The police officer, school teacher, engineer, firefighter, attorney, doctor, professor, designer, manager and rocket scientist all have one thing in common: they’re killing it financially with YNAB.
I'm a stay-at-home mom with three boys and married to a naval optomotrist. I am a YNABer. Our financial endeavor’s began as so many do--sad and meager. In an effort to track our meager and sad inflow and outflow we turned to everyone’s first step-Excel. Why? Because it’s free. This worked for our undergrad years of potatoes and ramen. Bachelor’s degree-check. Onto optometry school with loans and adult financial obligation. The search began for budgeting software to help us mind our manners during the treacherous years of bulk loans that feel like “free” money. Well, they only feel like free money until the day of accountability--the day when the joy ride comes to a screeching halt. No more deferrment, no more grace. "Give us our money or we’ll steal your children." I like my kids so that only left repayment.
We both came from families where a lack of money ruled the day to day. My husband was the kid with duct tape shoes. Didn't you know, duct tape extends shoe life by at least a few months? A looming doom crept into our lives the day we cashed our first loan check. We didn’t want that life. Couldn’t money be fun? We had the discipline, the motivation, plenty of fear, but no tools to help us take charge of our financial fate. Microsoft money, Mint.com, Mvelopes, Pear budget all equaled BLAH. They were all programs that felt like wearing a shoe two sizes too small. Why do they even create budgeting software that has you pull up a new screen to do EVERYTHING? And why don’t these programs carry over an unspent allotment to the next month? It was also super fun to pay the monthly fees and pay for required update’s to a buggy newer version of their already hopeless software. We were using Microsoft money when they up and decided to discontinue their software. Thank you Microsoft for finally putting the dirt on top of the grave. If I could find the grave I would give the dirt a hearty pat.

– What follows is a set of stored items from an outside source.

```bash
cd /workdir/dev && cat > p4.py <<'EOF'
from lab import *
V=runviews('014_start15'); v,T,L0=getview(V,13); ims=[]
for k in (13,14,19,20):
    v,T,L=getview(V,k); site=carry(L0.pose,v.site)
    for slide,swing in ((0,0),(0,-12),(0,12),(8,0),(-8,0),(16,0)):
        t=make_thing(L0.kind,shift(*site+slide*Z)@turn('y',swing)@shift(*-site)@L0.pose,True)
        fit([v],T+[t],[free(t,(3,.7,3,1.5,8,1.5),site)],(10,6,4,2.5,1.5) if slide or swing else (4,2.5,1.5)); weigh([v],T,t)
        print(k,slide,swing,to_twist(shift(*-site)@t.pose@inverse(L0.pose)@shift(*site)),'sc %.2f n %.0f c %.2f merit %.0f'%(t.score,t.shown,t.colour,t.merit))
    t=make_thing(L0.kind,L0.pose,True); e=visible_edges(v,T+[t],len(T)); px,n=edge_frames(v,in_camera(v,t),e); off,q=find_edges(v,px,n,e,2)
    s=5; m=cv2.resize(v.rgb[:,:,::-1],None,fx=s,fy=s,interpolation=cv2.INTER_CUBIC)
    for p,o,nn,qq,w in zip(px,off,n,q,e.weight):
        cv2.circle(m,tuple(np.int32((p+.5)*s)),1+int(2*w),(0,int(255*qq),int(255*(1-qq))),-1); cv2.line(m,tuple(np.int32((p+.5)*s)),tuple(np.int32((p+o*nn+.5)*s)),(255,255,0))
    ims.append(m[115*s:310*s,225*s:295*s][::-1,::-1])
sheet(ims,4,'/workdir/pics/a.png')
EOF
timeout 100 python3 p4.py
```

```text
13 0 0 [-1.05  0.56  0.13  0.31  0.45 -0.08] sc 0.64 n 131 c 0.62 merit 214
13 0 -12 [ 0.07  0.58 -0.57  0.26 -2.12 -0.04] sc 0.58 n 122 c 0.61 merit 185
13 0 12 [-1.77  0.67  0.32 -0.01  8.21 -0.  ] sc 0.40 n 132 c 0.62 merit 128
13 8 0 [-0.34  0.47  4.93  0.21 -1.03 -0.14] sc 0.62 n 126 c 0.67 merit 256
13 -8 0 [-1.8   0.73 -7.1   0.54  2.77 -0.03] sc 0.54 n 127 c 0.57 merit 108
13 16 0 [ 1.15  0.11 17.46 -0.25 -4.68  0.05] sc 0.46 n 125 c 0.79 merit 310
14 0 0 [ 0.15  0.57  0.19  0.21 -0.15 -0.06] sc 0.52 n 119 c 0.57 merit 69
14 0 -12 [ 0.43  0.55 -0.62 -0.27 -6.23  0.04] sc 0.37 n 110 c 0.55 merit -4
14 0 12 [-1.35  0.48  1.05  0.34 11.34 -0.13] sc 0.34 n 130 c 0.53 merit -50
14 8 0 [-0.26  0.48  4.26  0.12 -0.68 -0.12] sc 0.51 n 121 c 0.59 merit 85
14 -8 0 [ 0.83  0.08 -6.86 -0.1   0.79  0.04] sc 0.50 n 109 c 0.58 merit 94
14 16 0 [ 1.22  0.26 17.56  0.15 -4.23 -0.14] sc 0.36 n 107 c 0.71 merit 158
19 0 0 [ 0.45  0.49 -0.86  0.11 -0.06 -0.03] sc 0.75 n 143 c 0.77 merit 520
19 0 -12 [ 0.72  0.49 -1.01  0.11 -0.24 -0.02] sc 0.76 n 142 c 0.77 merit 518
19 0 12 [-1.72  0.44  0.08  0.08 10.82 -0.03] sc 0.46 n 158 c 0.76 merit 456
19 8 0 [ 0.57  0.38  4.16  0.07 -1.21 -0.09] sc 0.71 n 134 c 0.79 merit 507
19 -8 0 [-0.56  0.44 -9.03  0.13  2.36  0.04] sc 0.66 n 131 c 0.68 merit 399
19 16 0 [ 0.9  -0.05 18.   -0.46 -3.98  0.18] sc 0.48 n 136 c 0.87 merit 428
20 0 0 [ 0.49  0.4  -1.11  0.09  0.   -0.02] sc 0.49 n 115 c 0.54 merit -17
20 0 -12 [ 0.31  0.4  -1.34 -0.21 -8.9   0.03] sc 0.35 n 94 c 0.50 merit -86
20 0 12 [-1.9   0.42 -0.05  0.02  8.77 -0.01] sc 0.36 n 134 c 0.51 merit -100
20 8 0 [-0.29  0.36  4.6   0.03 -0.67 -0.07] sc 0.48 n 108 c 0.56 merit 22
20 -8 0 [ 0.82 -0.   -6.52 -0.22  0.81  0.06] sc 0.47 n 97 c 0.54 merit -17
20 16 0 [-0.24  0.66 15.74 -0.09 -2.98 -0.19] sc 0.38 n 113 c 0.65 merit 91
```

These problems caused my husband to muster all his intellect to initiate a solution. His solution . . . drum roll please, use multiple programs and even more screens. Brilliant. We started using two budgeting programs which left me with a big fat “huh?” and comatose stare every Tuesday night. I wanted to spend all our loan money so we wouldn’t have any to budget. I shuddered every time I heard him say “Oh wait, let me find it, it's right here on this next screen.” Don’t worry my husband wasn’t out of idea’s. Let’s spend more money on another budgeting software. Hmmm . . . . should we create another category in our budget called, “sorry excuse for budgeting software” replacement? Me: “Does this mean we can skip our next Tuesday Night-O-Budgeting fun?” Him: “Sure.” Me: “Then buy whatever the heck you want.” We gave you our $60 and you gave us life after budgeting death. Pretty good trade.
The YNAB philosophy sold my husband. We read through your website and found great wisdom in your four rules. Two rules in particular benefitted our budgeting. We began using last month’s income and created a buffer for the rainy days. Following those rules gave us more flexibility and the confidence that we would have money when we needed it. Feeling confident with your money is indescribable. We felt empowered. We were in control of our financial future. We were not doomed; we could be as successful as we chose to be. Truly it was the combination of the YNAB philosophy and the freaking awesome program that enabled us to find success.
We have found that the best intention without the right tools still equals kids with duct tape holding their shoes together. Now we had the tools. Did I mention that YNAB is freaking awesome? Let me define freaking awesome. You open it up and on ONE screen can see everything. I know I have multiple screen issues with budgeting program’s but truly this feature saved my marriage. All in front of you: a few months worth of allotments, ingoing, outgoing, and you glance down at the bottom to see if you are in the red-or over budgeted. You click a button on the left side to open up your credit cards and start assigning money to your categories. Did I mention, when you click on your Wal-Mart trip to assign your money to food, household items, and diapers it will show you how much money is left in that particular category for the month. Oh you want to assign $28 to diapers….no problem you still have $40 left this month. That was the update that made us spin around in our computer chairs giggling like my two-year-old.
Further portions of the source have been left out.